According to some of the researchers that spoke to The Scientist, the next step will be to check whether this methylation also occurs in humans. “Our work does give a fairly good reason for doing so, because this part of the brain does exist in humans as well,” says MacKay, adding that it’s “less well studied [than in mice], but there’s every reason to believe that it works in a fairly similar way.” Carla Cisternas, a neuroendocrinologist at INIMEC, a medical research institute affiliated with CONICET and the National University of Córdoba, Argentina, who was not involved in the study, concurs. Previous research suggests that there is a “strong relationship” between rodent and human brain development in terms of methylation, she notes, adding that day 12 for postnatal mice partially corresponds to the last trimester of pregnancy in humans.
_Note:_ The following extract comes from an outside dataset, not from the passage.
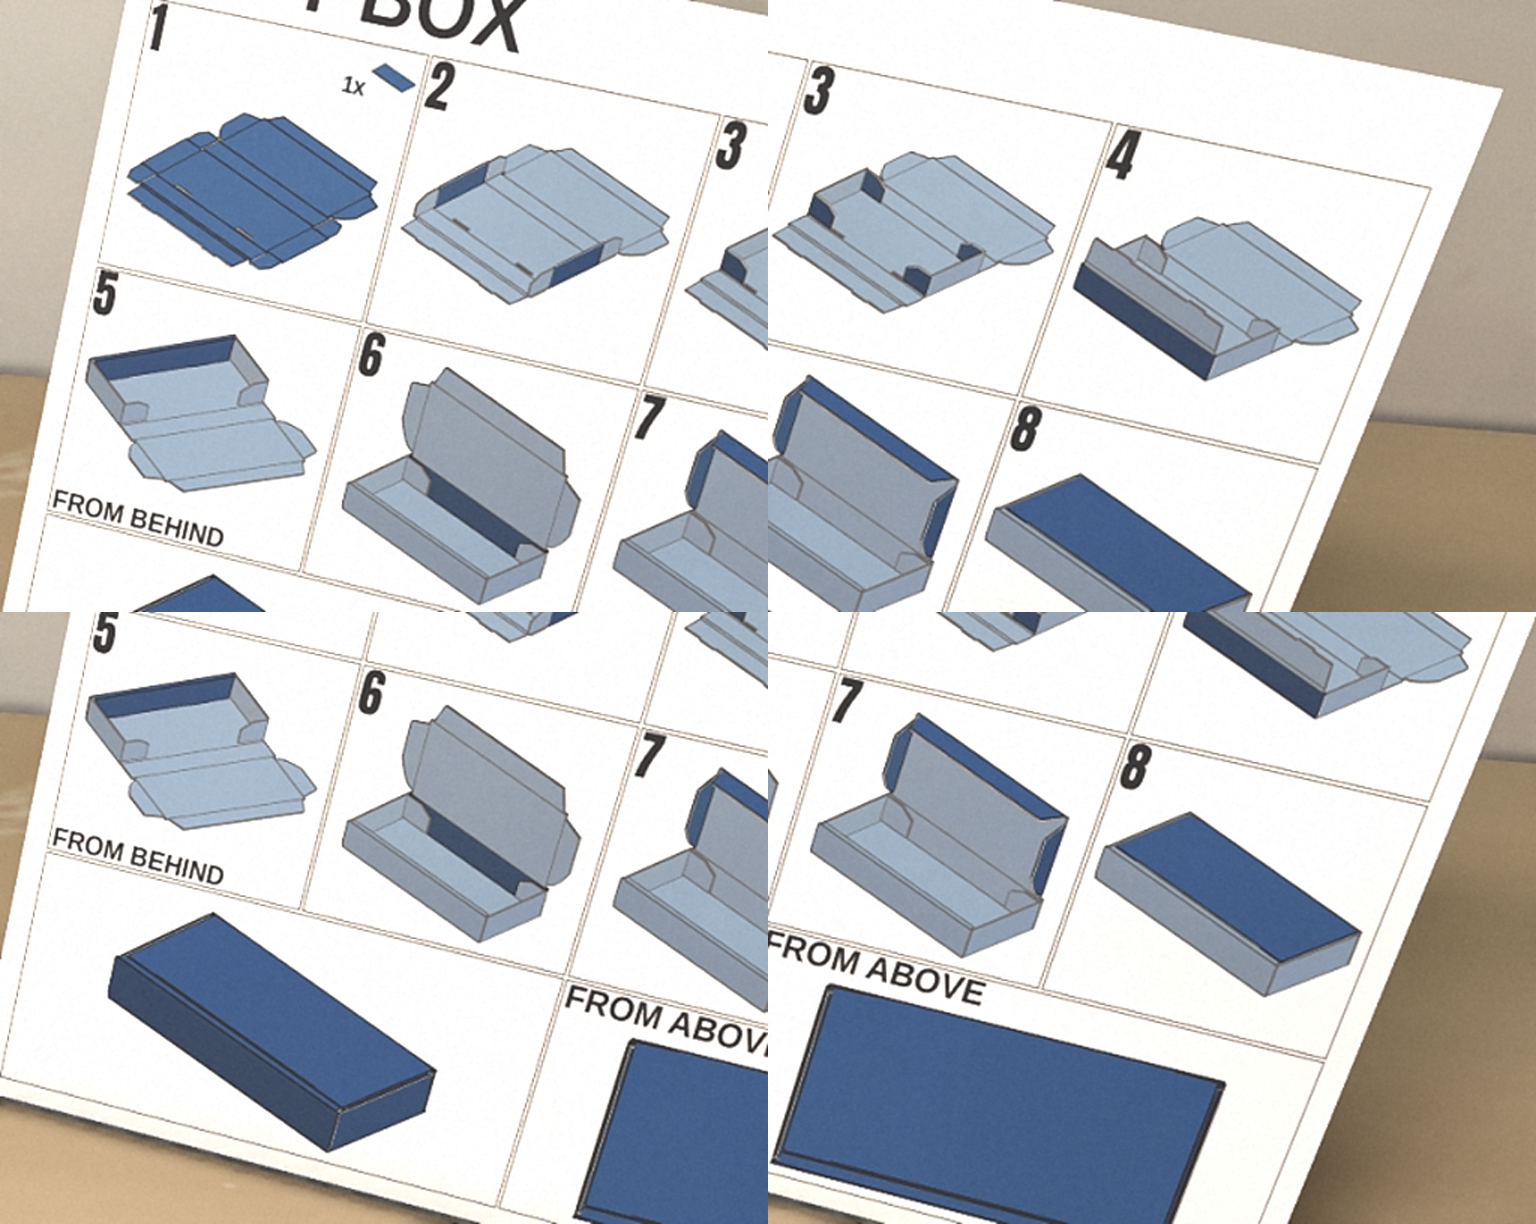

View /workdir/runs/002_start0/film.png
Based on the results of the new study as well as other epidemiological and animal model data pointing to a link between brain development and obesity, the authors argue that it should be considered a neurodevelopmental disorder, an idea that has been discussed for some years now. 

This is “quite a reasonable hypothesis,” says Margaret McCarthy, a neuroscientist at the University of Maryland School of Medicine who did not participate in the new study. We know from epidemiological data and animal model experiments that the propensity to develop obesity in adulthood can be programmed “very early in life,” she notes, “and we probably tend to underestimate how important the brain is to regulating things like metabolism or . . . general feeding behaviors.” 

Cisternas says that further experiments are needed to show more conclusively that obesity may be a neurodevelopmental disease—for example, by assessing how changes in diet affect epigenetics during brain development in mice—but, she says, “this is a nice first step” in testing the hypothesis.